Die Liste der empfohlenen Biogetreidesorten für die Ernte 2021 enthält die Sortenempfehlungen und die Zuteilung zu den Verfügbarkeitsstufen.

Die Auswahl der Sorten obliegt dem Ausschuss Saatgut der Fachgruppe Ackerkulturen von Bio Suisse und erfolgt in Zusammenarbeit mit Fachpersonen aus Forschung, Beratung, Züchtung und Vermarktung. Die Sortenliste für die Ernte 2020 (wichtig für die Abnehmer) steht weiterhin an gleicher Stelle wie die Sortenliste 2021 zur Verfügung.

Sortenlisten Biogetreide Ernte 2020 und 2021 (FiBL-Shop)

Winterweizen

«Wiwa» ist seit Jahren die am meisten angebaute Sorte im Biolandbau. Diese Dominanz hat sie wegen ihrer guten Anpassungsfähigkeit an die verschiedenen Standorte und ihrer Konstanz bezüglich Ertrag und Qualität.  Bezüglich Qualität ist aus der Getreidezüchtung Peter Kunz nur die Sorte «Tengri» noch etwas besser. Im Anbau ist diese aber weniger standfest. «Pizza» eignet sich durch ihren kräftigen Wuchs vor allem für Betriebe, die einen höheren Unkrautdruck haben.

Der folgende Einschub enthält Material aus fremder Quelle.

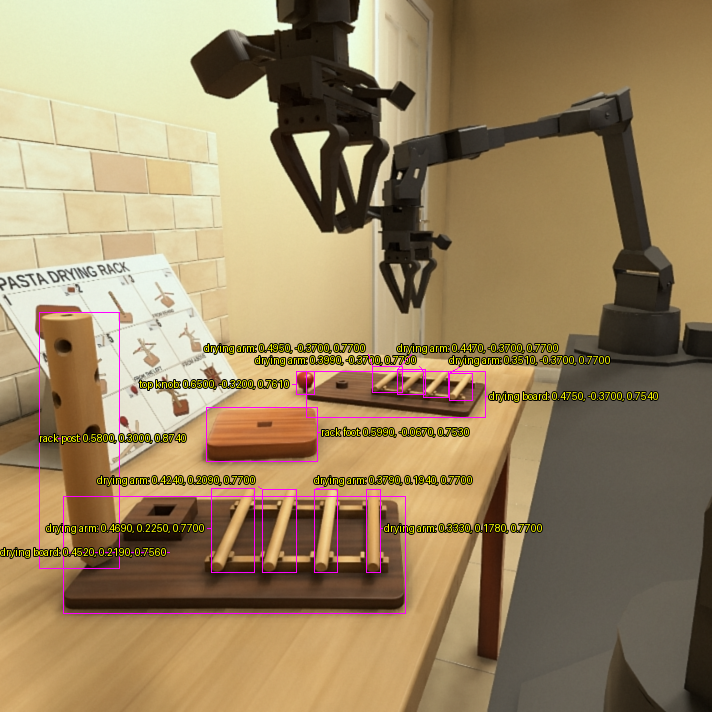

Aus der Züchtung von Agroscope haben sich die Sorten «Rosatch» und «Baretta» bewährt. «Rosatch» ist begrannt und hatte in den letzten beiden Jahren die höchsten Proteinwerte in den FiBL-Praxisversuchen. «Baretta» ist nur für Betriebe mit genügend Stickstoff und gute Standorte zu empfehlen. Die neue Sorte «Montalbano» verspricht sehr viel bezüglich Ertrag. Die Sorte ist im Aufbau, Saatgut ist schon erhältlich. Die ältere Sorte «Titlis» verliert immer mehr an Bedeutung. «Runal» und «Molinera» weisen zwar sehr gute Qualitäten auf, unter Biobedingungen sind sie aber nicht einfach anzubauen. Die Sorten «Lorenzo» und «Arnold» werden nicht mehr vermehrt.

Weitere Details und eine Uebersicht über alle Sorten finden sich in der empfohlenen Sortenliste Biogetreide 2021.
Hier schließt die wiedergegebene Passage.